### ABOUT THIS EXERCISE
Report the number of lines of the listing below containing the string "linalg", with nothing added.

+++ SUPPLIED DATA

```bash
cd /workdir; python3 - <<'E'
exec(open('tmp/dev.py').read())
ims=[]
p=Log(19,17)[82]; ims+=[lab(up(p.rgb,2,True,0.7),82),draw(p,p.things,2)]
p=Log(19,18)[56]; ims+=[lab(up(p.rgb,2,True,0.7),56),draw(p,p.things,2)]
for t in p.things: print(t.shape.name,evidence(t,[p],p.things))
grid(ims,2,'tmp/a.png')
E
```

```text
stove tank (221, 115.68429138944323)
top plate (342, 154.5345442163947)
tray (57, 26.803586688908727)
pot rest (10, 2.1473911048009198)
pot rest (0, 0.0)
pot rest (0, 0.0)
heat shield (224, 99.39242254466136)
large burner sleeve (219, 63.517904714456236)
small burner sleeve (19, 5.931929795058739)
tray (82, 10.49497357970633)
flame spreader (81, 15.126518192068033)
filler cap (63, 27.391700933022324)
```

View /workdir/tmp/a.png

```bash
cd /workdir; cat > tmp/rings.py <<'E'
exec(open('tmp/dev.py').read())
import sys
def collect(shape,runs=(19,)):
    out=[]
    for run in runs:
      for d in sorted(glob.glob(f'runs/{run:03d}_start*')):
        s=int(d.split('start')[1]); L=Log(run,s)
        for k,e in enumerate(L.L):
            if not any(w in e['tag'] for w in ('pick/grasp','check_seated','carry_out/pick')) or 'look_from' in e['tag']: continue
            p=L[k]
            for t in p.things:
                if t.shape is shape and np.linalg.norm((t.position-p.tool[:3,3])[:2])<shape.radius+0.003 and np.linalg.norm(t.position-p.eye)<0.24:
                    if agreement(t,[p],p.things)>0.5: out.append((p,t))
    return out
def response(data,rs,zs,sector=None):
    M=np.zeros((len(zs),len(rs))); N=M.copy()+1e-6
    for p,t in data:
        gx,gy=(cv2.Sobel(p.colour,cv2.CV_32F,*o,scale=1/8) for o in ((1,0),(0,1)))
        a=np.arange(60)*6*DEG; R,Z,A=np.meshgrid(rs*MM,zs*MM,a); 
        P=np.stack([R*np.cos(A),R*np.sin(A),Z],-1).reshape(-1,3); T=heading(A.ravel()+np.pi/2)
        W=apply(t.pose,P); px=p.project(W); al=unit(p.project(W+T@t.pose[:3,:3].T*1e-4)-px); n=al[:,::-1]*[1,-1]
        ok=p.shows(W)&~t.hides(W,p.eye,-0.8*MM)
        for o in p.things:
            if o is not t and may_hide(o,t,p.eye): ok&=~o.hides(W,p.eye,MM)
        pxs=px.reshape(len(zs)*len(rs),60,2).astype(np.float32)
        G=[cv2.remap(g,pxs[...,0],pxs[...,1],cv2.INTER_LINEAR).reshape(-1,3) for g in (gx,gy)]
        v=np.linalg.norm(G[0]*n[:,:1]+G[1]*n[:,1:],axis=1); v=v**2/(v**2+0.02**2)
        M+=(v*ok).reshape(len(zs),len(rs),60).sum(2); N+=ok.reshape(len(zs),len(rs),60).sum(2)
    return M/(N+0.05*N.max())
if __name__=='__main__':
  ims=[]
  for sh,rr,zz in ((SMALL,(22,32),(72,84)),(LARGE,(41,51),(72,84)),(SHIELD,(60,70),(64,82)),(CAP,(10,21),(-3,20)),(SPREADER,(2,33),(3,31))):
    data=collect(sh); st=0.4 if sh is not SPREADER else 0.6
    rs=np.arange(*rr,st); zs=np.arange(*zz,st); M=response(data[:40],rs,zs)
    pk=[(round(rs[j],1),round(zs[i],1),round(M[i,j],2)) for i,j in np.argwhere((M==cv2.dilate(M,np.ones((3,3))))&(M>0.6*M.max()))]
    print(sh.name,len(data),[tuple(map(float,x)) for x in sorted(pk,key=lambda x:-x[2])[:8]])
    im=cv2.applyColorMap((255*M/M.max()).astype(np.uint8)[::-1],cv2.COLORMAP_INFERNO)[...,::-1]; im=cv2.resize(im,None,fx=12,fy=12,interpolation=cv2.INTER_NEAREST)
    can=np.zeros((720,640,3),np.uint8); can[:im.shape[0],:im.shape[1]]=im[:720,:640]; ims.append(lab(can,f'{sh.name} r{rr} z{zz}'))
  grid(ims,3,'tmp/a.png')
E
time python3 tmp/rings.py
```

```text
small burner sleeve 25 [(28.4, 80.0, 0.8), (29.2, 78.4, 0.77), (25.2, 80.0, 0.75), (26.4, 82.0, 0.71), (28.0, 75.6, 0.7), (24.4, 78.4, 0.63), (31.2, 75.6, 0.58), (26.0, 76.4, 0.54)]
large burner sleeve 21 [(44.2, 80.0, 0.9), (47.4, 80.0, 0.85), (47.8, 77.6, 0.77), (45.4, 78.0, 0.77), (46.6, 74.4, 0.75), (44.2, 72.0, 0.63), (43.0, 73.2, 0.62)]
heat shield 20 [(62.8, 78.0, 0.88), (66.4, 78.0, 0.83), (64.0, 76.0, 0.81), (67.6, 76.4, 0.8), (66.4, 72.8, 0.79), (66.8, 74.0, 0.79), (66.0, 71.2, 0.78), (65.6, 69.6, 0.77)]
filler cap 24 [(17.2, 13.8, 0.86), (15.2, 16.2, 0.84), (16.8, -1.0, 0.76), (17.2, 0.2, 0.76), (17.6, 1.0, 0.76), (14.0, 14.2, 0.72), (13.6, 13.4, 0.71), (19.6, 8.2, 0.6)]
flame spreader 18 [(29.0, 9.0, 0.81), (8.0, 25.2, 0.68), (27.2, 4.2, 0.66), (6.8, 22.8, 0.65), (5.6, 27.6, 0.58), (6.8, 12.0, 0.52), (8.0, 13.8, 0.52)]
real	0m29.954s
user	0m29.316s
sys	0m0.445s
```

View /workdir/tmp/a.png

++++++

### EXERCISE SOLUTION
2